Consumer duty standards are key legislative measures that banks in the UK must adhere to, yet compared to our European counterparts, it is clear that we are sorely lacking in this regard. Without the safety net that the right to a bank account offers, charities are the ones who bear the weight of the true cost of de-banking.

Operational paralysis

There can be no question, regulatory frameworks surrounding anti-money laundering and counter-terrorist financing are essential for the financial safety of banks and organisations alike. But for the charities, these classifications — as they exist in their current states — result in operational paralysis. Staff must spend excessive time navigating compliance processes, responding to intrusive inquiries and attempting to reopen accounts, thereby diverting resources away from their core humanitarian mission.

Smaller charities are particularly disadvantaged, as they lack the financial or legal resources to contest these decisions. Moreover, the communities relying on aid suffer immediate consequences: delays in food, shelter and medical supplies can mean the difference between life and death; especially in conflict zones or disaster-affected regions.  These examples illustrate how the blunt application of risk assessments not only undermines the ability of charities to function but also amplifies the suffering of those most in need.  

The MCF report offers actionable solutions to address these challenges, advocating for a redefinition of risk in banking practices. It emphasises the need for:

  • Greater collaboration between government, banks and charities to develop sustainable frameworks.  
  • Bank investment in staff training to understand the unique operational structures of charities, ensure transparency in decision-making and perform more nuanced due diligence.
  • Governments to introduce policies guaranteeing access to basic banking services for charities and provide clearer regulatory guidance to mitigate perceived risks.  

Charities, in turn, must strengthen their compliance capabilities and engage in collective advocacy to push for systemic reform.
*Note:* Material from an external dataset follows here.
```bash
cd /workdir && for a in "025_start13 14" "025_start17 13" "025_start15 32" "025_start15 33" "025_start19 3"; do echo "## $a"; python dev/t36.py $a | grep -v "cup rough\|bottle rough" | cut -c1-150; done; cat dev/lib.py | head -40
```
This multi-pronged approach acknowledges that fostering collaboration, rather than exclusion, is the most effective way to tackle the financial barriers undermining the humanitarian sector.  

Fairer banking practices like an organisation’s right to a bank account, as well as transparent decision-making from financial providers, can mean the difference between life and death for those who rely on charities. The human cost of de-banking must not persist in being disregarded or undermined.

One thing is clear: while limited regulatory change has been made, the onus has been for far too long on charities themselves to navigate these adversities. This cannot be allowed to continue.